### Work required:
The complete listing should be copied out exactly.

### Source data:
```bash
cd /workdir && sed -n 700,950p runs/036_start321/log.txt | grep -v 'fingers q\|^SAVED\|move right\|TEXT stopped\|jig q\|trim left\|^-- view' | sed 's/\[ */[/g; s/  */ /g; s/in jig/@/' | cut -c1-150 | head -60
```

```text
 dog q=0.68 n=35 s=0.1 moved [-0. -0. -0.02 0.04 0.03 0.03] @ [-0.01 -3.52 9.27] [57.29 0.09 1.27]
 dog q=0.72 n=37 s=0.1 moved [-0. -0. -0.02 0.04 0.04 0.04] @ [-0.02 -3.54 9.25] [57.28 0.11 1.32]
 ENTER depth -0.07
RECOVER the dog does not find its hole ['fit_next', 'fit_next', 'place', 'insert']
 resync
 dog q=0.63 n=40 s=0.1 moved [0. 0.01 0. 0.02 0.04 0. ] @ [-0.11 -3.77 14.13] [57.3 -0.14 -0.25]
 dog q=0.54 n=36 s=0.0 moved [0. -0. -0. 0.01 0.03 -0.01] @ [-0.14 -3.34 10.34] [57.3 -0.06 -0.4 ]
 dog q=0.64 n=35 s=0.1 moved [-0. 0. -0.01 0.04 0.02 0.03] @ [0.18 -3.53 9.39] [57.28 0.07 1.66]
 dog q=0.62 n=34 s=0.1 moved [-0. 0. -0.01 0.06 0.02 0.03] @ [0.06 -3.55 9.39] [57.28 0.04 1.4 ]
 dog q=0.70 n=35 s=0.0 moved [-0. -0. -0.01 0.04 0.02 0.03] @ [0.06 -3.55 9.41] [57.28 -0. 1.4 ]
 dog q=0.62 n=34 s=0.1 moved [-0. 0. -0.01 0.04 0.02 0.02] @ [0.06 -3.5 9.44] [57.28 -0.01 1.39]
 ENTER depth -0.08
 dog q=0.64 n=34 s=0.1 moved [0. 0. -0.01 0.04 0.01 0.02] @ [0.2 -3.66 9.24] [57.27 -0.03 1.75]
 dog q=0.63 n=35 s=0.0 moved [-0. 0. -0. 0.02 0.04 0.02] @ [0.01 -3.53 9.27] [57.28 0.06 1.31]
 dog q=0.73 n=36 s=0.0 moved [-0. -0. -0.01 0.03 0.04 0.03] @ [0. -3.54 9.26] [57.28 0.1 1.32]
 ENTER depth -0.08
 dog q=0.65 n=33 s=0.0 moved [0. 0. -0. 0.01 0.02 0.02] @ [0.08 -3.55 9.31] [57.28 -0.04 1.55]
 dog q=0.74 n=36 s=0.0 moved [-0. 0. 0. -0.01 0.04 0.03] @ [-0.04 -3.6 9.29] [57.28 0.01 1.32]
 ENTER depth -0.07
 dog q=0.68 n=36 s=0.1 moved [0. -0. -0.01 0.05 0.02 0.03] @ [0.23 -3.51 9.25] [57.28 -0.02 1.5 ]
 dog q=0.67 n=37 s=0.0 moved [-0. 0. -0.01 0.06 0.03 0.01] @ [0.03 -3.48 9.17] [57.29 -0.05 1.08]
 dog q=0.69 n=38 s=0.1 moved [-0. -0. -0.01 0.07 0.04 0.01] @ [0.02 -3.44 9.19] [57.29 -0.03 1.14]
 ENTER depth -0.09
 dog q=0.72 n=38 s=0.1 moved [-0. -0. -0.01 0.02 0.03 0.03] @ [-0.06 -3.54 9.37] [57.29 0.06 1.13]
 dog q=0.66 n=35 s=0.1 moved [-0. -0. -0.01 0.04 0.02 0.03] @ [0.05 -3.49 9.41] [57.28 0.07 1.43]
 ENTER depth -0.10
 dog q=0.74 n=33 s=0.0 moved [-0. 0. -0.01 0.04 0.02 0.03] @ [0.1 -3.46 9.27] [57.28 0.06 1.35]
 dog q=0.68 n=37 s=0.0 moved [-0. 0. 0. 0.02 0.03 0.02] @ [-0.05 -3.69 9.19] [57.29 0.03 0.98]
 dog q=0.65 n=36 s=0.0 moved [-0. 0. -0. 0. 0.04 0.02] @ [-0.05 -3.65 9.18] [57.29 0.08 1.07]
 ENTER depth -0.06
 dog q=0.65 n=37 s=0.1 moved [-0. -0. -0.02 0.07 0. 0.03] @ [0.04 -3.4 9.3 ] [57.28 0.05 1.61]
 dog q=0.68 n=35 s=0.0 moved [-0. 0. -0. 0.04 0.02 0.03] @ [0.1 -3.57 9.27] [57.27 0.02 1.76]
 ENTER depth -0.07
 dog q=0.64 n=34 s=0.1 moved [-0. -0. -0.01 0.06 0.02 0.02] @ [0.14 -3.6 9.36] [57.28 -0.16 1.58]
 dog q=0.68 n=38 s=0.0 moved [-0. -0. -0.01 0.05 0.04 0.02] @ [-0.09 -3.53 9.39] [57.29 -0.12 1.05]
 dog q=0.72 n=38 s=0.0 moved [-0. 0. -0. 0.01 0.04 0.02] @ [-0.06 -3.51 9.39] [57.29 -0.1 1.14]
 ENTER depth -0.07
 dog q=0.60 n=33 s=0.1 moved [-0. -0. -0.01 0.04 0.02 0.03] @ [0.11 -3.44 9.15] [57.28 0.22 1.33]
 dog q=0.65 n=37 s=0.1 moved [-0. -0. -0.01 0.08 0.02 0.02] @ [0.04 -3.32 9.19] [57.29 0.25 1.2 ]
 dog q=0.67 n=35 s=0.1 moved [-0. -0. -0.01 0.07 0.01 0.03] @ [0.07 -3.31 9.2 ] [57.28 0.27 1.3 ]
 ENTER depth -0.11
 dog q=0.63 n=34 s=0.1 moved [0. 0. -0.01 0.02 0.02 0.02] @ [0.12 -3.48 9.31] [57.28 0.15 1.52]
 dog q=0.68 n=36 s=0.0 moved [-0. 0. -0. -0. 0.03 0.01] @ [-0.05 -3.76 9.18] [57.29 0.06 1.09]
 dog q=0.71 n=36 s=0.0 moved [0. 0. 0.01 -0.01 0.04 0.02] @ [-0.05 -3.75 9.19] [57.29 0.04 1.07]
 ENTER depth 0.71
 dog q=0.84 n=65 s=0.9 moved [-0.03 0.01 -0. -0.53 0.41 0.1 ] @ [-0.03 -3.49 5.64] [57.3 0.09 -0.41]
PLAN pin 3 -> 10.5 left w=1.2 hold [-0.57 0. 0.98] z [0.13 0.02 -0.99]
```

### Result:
```bash
cd /workdir && sed -n 700,950p runs/036_start321/log.txt | grep -v 'fingers q\|^SAVED\|move right\|TEXT stopped\|jig q\|trim left\|^-- view' | sed 's/\[ */[/g; s/  */ /g; s/in jig/@/' | cut -c1-150 | head -60
```

```text
 dog q=0.68 n=35 s=0.1 moved [-0. -0. -0.02 0.04 0.03 0.03] @ [-0.01 -3.52 9.27] [57.29 0.09 1.27]
 dog q=0.72 n=37 s=0.1 moved [-0. -0. -0.02 0.04 0.04 0.04] @ [-0.02 -3.54 9.25] [57.28 0.11 1.32]
 ENTER depth -0.07
RECOVER the dog does not find its hole ['fit_next', 'fit_next', 'place', 'insert']
 resync
 dog q=0.63 n=40 s=0.1 moved [0. 0.01 0. 0.02 0.04 0. ] @ [-0.11 -3.77 14.13] [57.3 -0.14 -0.25]
 dog q=0.54 n=36 s=0.0 moved [0. -0. -0. 0.01 0.03 -0.01] @ [-0.14 -3.34 10.34] [57.3 -0.06 -0.4 ]
 dog q=0.64 n=35 s=0.1 moved [-0. 0. -0.01 0.04 0.02 0.03] @ [0.18 -3.53 9.39] [57.28 0.07 1.66]
 dog q=0.62 n=34 s=0.1 moved [-0. 0. -0.01 0.06 0.02 0.03] @ [0.06 -3.55 9.39] [57.28 0.04 1.4 ]
 dog q=0.70 n=35 s=0.0 moved [-0. -0. -0.01 0.04 0.02 0.03] @ [0.06 -3.55 9.41] [57.28 -0. 1.4 ]
 dog q=0.62 n=34 s=0.1 moved [-0. 0. -0.01 0.04 0.02 0.02] @ [0.06 -3.5 9.44] [57.28 -0.01 1.39]
 ENTER depth -0.08
 dog q=0.64 n=34 s=0.1 moved [0. 0. -0.01 0.04 0.01 0.02] @ [0.2 -3.66 9.24] [57.27 -0.03 1.75]
 dog q=0.63 n=35 s=0.0 moved [-0. 0. -0. 0.02 0.04 0.02] @ [0.01 -3.53 9.27] [57.28 0.06 1.31]
 dog q=0.73 n=36 s=0.0 moved [-0. -0. -0.01 0.03 0.04 0.03] @ [0. -3.54 9.26] [57.28 0.1 1.32]
 ENTER depth -0.08
 dog q=0.65 n=33 s=0.0 moved [0. 0. -0. 0.01 0.02 0.02] @ [0.08 -3.55 9.31] [57.28 -0.04 1.55]
 dog q=0.74 n=36 s=0.0 moved [-0. 0. 0. -0.01 0.04 0.03] @ [-0.04 -3.6 9.29] [57.28 0.01 1.32]
 ENTER depth -0.07
 dog q=0.68 n=36 s=0.1 moved [0. -0. -0.01 0.05 0.02 0.03] @ [0.23 -3.51 9.25] [57.28 -0.02 1.5 ]
 dog q=0.67 n=37 s=0.0 moved [-0. 0. -0.01 0.06 0.03 0.01] @ [0.03 -3.48 9.17] [57.29 -0.05 1.08]
 dog q=0.69 n=38 s=0.1 moved [-0. -0. -0.01 0.07 0.04 0.01] @ [0.02 -3.44 9.19] [57.29 -0.03 1.14]
 ENTER depth -0.09
 dog q=0.72 n=38 s=0.1 moved [-0. -0. -0.01 0.02 0.03 0.03] @ [-0.06 -3.54 9.37] [57.29 0.06 1.13]
 dog q=0.66 n=35 s=0.1 moved [-0. -0. -0.01 0.04 0.02 0.03] @ [0.05 -3.49 9.41] [57.28 0.07 1.43]
 ENTER depth -0.10
 dog q=0.74 n=33 s=0.0 moved [-0. 0. -0.01 0.04 0.02 0.03] @ [0.1 -3.46 9.27] [57.28 0.06 1.35]
 dog q=0.68 n=37 s=0.0 moved [-0. 0. 0. 0.02 0.03 0.02] @ [-0.05 -3.69 9.19] [57.29 0.03 0.98]
 dog q=0.65 n=36 s=0.0 moved [-0. 0. -0. 0. 0.04 0.02] @ [-0.05 -3.65 9.18] [57.29 0.08 1.07]
 ENTER depth -0.06
 dog q=0.65 n=37 s=0.1 moved [-0. -0. -0.02 0.07 0. 0.03] @ [0.04 -3.4 9.3 ] [57.28 0.05 1.61]
 dog q=0.68 n=35 s=0.0 moved [-0. 0. -0. 0.04 0.02 0.03] @ [0.1 -3.57 9.27] [57.27 0.02 1.76]
 ENTER depth -0.07
 dog q=0.64 n=34 s=0.1 moved [-0. -0. -0.01 0.06 0.02 0.02] @ [0.14 -3.6 9.36] [57.28 -0.16 1.58]
 dog q=0.68 n=38 s=0.0 moved [-0. -0. -0.01 0.05 0.04 0.02] @ [-0.09 -3.53 9.39] [57.29 -0.12 1.05]
 dog q=0.72 n=38 s=0.0 moved [-0. 0. -0. 0.01 0.04 0.02] @ [-0.06 -3.51 9.39] [57.29 -0.1 1.14]
 ENTER depth -0.07
 dog q=0.60 n=33 s=0.1 moved [-0. -0. -0.01 0.04 0.02 0.03] @ [0.11 -3.44 9.15] [57.28 0.22 1.33]
 dog q=0.65 n=37 s=0.1 moved [-0. -0. -0.01 0.08 0.02 0.02] @ [0.04 -3.32 9.19] [57.29 0.25 1.2 ]
 dog q=0.67 n=35 s=0.1 moved [-0. -0. -0.01 0.07 0.01 0.03] @ [0.07 -3.31 9.2 ] [57.28 0.27 1.3 ]
 ENTER depth -0.11
 dog q=0.63 n=34 s=0.1 moved [0. 0. -0.01 0.02 0.02 0.02] @ [0.12 -3.48 9.31] [57.28 0.15 1.52]
 dog q=0.68 n=36 s=0.0 moved [-0. 0. -0. -0. 0.03 0.01] @ [-0.05 -3.76 9.18] [57.29 0.06 1.09]
 dog q=0.71 n=36 s=0.0 moved [0. 0. 0.01 -0.01 0.04 0.02] @ [-0.05 -3.75 9.19] [57.29 0.04 1.07]
 ENTER depth 0.71
 dog q=0.84 n=65 s=0.9 moved [-0.03 0.01 -0. -0.53 0.41 0.1 ] @ [-0.03 -3.49 5.64] [57.3 0.09 -0.41]
PLAN pin 3 -> 10.5 left w=1.2 hold [-0.57 0. 0.98] z [0.13 0.02 -0.99]
```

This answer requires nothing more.